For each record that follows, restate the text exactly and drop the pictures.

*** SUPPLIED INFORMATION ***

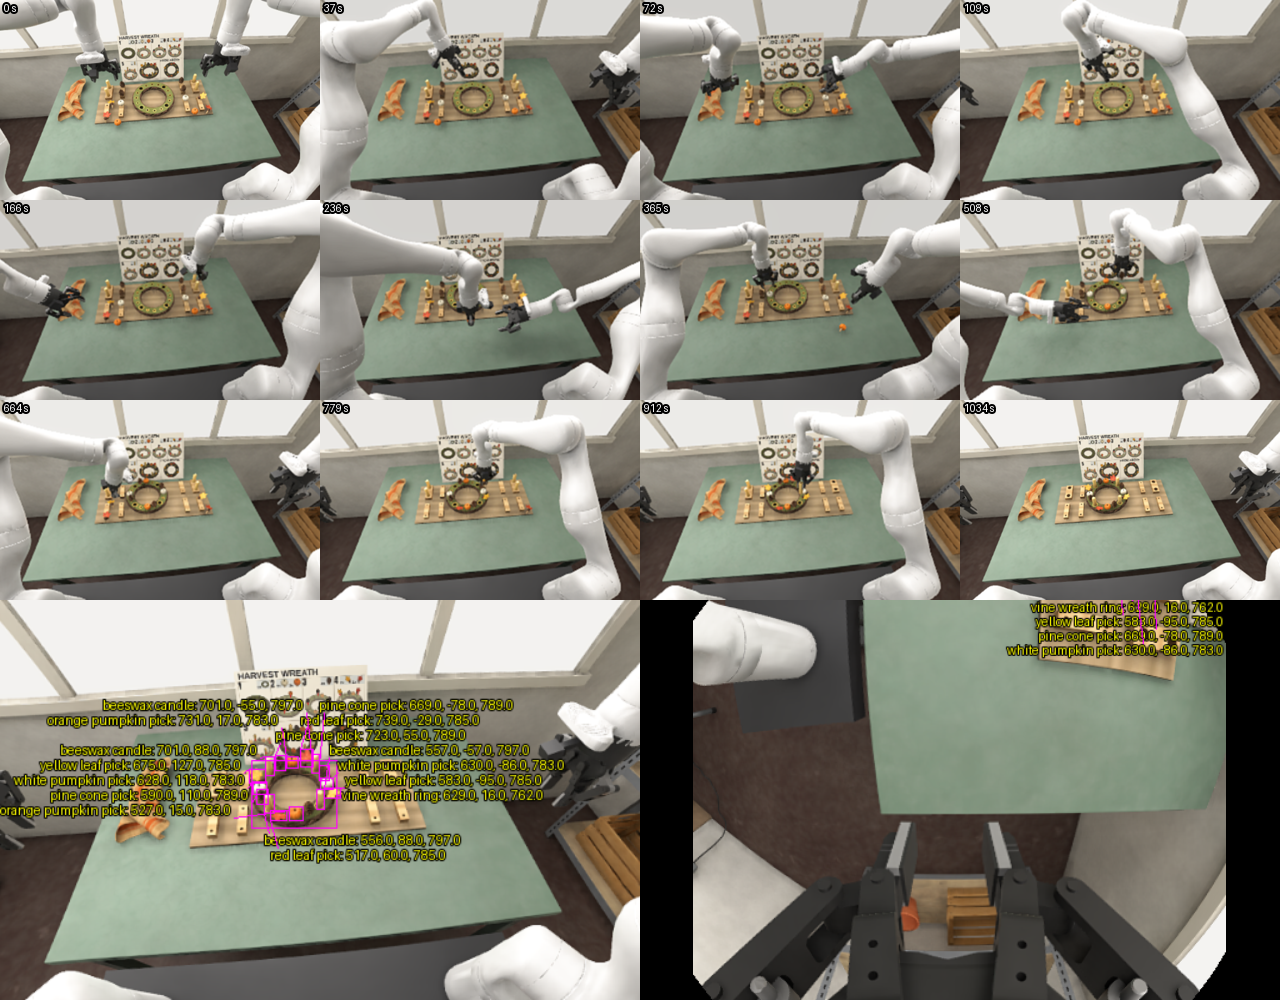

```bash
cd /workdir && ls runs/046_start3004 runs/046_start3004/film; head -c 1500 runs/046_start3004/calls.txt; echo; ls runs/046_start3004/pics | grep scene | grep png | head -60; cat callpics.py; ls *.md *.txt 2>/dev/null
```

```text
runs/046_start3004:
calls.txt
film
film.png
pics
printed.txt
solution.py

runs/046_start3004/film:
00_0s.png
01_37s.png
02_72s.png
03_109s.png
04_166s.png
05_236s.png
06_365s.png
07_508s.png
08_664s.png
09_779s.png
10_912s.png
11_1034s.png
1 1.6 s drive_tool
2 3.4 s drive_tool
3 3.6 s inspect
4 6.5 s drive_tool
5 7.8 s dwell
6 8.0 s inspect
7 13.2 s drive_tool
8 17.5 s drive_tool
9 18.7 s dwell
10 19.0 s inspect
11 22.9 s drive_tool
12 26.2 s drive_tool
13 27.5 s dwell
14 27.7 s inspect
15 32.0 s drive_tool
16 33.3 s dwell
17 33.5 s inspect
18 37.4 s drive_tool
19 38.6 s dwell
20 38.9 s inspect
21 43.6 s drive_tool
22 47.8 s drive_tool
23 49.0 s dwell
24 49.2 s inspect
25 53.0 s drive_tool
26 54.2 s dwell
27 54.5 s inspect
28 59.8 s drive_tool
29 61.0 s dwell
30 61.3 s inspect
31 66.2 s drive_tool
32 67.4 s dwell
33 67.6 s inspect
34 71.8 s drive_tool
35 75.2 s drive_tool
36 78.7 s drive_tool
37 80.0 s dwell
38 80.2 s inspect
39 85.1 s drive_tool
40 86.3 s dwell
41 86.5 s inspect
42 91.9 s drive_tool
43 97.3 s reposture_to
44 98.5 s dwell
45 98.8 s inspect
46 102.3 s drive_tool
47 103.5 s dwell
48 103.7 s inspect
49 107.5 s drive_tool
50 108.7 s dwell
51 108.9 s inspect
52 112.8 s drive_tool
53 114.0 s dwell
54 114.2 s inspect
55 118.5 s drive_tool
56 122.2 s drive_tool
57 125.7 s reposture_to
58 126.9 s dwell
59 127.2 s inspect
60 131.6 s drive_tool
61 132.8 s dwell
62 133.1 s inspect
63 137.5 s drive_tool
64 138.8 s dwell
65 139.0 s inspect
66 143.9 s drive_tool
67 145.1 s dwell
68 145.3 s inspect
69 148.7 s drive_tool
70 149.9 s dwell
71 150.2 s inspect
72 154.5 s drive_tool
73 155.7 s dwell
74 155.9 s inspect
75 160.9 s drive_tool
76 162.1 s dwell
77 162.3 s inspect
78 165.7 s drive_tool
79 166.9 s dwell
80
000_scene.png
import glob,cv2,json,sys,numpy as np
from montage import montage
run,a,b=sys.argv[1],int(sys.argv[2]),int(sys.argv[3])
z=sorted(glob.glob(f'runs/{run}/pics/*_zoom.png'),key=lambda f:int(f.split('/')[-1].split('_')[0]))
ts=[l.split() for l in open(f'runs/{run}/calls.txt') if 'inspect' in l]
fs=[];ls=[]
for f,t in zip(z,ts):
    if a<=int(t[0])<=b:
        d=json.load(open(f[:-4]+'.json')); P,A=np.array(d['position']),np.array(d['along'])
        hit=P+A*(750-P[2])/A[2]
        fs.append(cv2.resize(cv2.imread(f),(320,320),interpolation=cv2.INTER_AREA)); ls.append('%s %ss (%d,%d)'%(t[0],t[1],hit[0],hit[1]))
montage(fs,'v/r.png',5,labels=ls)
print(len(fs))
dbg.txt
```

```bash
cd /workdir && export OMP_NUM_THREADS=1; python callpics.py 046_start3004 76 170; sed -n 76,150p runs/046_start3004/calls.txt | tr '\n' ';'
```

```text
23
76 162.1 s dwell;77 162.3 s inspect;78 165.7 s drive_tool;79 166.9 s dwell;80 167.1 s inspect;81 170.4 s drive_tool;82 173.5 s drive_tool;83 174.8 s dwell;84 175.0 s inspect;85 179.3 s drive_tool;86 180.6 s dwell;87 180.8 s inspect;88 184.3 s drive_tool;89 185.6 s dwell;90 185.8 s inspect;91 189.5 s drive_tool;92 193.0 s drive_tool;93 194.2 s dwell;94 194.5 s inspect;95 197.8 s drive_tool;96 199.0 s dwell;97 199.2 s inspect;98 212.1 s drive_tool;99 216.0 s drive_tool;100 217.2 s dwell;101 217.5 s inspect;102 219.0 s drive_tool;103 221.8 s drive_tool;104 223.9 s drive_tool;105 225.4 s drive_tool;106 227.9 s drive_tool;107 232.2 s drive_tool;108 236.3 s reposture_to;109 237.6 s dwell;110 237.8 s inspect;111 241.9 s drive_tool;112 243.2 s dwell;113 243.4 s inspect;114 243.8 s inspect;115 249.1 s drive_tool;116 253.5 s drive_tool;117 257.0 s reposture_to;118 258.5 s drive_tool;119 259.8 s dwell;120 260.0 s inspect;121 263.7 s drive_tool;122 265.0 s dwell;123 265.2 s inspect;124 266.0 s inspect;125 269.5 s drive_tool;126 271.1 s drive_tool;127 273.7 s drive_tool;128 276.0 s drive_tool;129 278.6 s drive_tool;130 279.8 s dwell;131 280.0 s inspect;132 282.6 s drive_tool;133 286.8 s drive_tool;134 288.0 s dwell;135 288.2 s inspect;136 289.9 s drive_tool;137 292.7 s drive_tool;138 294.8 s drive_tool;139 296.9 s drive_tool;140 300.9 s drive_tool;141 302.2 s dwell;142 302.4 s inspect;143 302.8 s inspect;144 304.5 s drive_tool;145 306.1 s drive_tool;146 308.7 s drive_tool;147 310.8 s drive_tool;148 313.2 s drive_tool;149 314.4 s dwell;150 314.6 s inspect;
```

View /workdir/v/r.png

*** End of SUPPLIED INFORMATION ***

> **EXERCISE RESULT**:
```bash
cd /workdir && ls runs/046_start3004 runs/046_start3004/film; head -c 1500 runs/046_start3004/calls.txt; echo; ls runs/046_start3004/pics | grep scene | grep png | head -60; cat callpics.py; ls *.md *.txt 2>/dev/null
```

```text
runs/046_start3004:
calls.txt
film
film.png
pics
printed.txt
solution.py

runs/046_start3004/film:
00_0s.png
01_37s.png
02_72s.png
03_109s.png
04_166s.png
05_236s.png
06_365s.png
07_508s.png
08_664s.png
09_779s.png
10_912s.png
11_1034s.png
1 1.6 s drive_tool
2 3.4 s drive_tool
3 3.6 s inspect
4 6.5 s drive_tool
5 7.8 s dwell
6 8.0 s inspect
7 13.2 s drive_tool
8 17.5 s drive_tool
9 18.7 s dwell
10 19.0 s inspect
11 22.9 s drive_tool
12 26.2 s drive_tool
13 27.5 s dwell
14 27.7 s inspect
15 32.0 s drive_tool
16 33.3 s dwell
17 33.5 s inspect
18 37.4 s drive_tool
19 38.6 s dwell
20 38.9 s inspect
21 43.6 s drive_tool
22 47.8 s drive_tool
23 49.0 s dwell
24 49.2 s inspect
25 53.0 s drive_tool
26 54.2 s dwell
27 54.5 s inspect
28 59.8 s drive_tool
29 61.0 s dwell
30 61.3 s inspect
31 66.2 s drive_tool
32 67.4 s dwell
33 67.6 s inspect
34 71.8 s drive_tool
35 75.2 s drive_tool
36 78.7 s drive_tool
37 80.0 s dwell
38 80.2 s inspect
39 85.1 s drive_tool
40 86.3 s dwell
41 86.5 s inspect
42 91.9 s drive_tool
43 97.3 s reposture_to
44 98.5 s dwell
45 98.8 s inspect
46 102.3 s drive_tool
47 103.5 s dwell
48 103.7 s inspect
49 107.5 s drive_tool
50 108.7 s dwell
51 108.9 s inspect
52 112.8 s drive_tool
53 114.0 s dwell
54 114.2 s inspect
55 118.5 s drive_tool
56 122.2 s drive_tool
57 125.7 s reposture_to
58 126.9 s dwell
59 127.2 s inspect
60 131.6 s drive_tool
61 132.8 s dwell
62 133.1 s inspect
63 137.5 s drive_tool
64 138.8 s dwell
65 139.0 s inspect
66 143.9 s drive_tool
67 145.1 s dwell
68 145.3 s inspect
69 148.7 s drive_tool
70 149.9 s dwell
71 150.2 s inspect
72 154.5 s drive_tool
73 155.7 s dwell
74 155.9 s inspect
75 160.9 s drive_tool
76 162.1 s dwell
77 162.3 s inspect
78 165.7 s drive_tool
79 166.9 s dwell
80
000_scene.png
import glob,cv2,json,sys,numpy as np
from montage import montage
run,a,b=sys.argv[1],int(sys.argv[2]),int(sys.argv[3])
z=sorted(glob.glob(f'runs/{run}/pics/*_zoom.png'),key=lambda f:int(f.split('/')[-1].split('_')[0]))
ts=[l.split() for l in open(f'runs/{run}/calls.txt') if 'inspect' in l]
fs=[];ls=[]
for f,t in zip(z,ts):
    if a<=int(t[0])<=b:
        d=json.load(open(f[:-4]+'.json')); P,A=np.array(d['position']),np.array(d['along'])
        hit=P+A*(750-P[2])/A[2]
        fs.append(cv2.resize(cv2.imread(f),(320,320),interpolation=cv2.INTER_AREA)); ls.append('%s %ss (%d,%d)'%(t[0],t[1],hit[0],hit[1]))
montage(fs,'v/r.png',5,labels=ls)
print(len(fs))
dbg.txt
```

```bash
cd /workdir && export OMP_NUM_THREADS=1; python callpics.py 046_start3004 76 170; sed -n 76,150p runs/046_start3004/calls.txt | tr '\n' ';'
```

```text
23
76 162.1 s dwell;77 162.3 s inspect;78 165.7 s drive_tool;79 166.9 s dwell;80 167.1 s inspect;81 170.4 s drive_tool;82 173.5 s drive_tool;83 174.8 s dwell;84 175.0 s inspect;85 179.3 s drive_tool;86 180.6 s dwell;87 180.8 s inspect;88 184.3 s drive_tool;89 185.6 s dwell;90 185.8 s inspect;91 189.5 s drive_tool;92 193.0 s drive_tool;93 194.2 s dwell;94 194.5 s inspect;95 197.8 s drive_tool;96 199.0 s dwell;97 199.2 s inspect;98 212.1 s drive_tool;99 216.0 s drive_tool;100 217.2 s dwell;101 217.5 s inspect;102 219.0 s drive_tool;103 221.8 s drive_tool;104 223.9 s drive_tool;105 225.4 s drive_tool;106 227.9 s drive_tool;107 232.2 s drive_tool;108 236.3 s reposture_to;109 237.6 s dwell;110 237.8 s inspect;111 241.9 s drive_tool;112 243.2 s dwell;113 243.4 s inspect;114 243.8 s inspect;115 249.1 s drive_tool;116 253.5 s drive_tool;117 257.0 s reposture_to;118 258.5 s drive_tool;119 259.8 s dwell;120 260.0 s inspect;121 263.7 s drive_tool;122 265.0 s dwell;123 265.2 s inspect;124 266.0 s inspect;125 269.5 s drive_tool;126 271.1 s drive_tool;127 273.7 s drive_tool;128 276.0 s drive_tool;129 278.6 s drive_tool;130 279.8 s dwell;131 280.0 s inspect;132 282.6 s drive_tool;133 286.8 s drive_tool;134 288.0 s dwell;135 288.2 s inspect;136 289.9 s drive_tool;137 292.7 s drive_tool;138 294.8 s drive_tool;139 296.9 s drive_tool;140 300.9 s drive_tool;141 302.2 s dwell;142 302.4 s inspect;143 302.8 s inspect;144 304.5 s drive_tool;145 306.1 s drive_tool;146 308.7 s drive_tool;147 310.8 s drive_tool;148 313.2 s drive_tool;149 314.4 s dwell;150 314.6 s inspect;
```

View /workdir/v/r.png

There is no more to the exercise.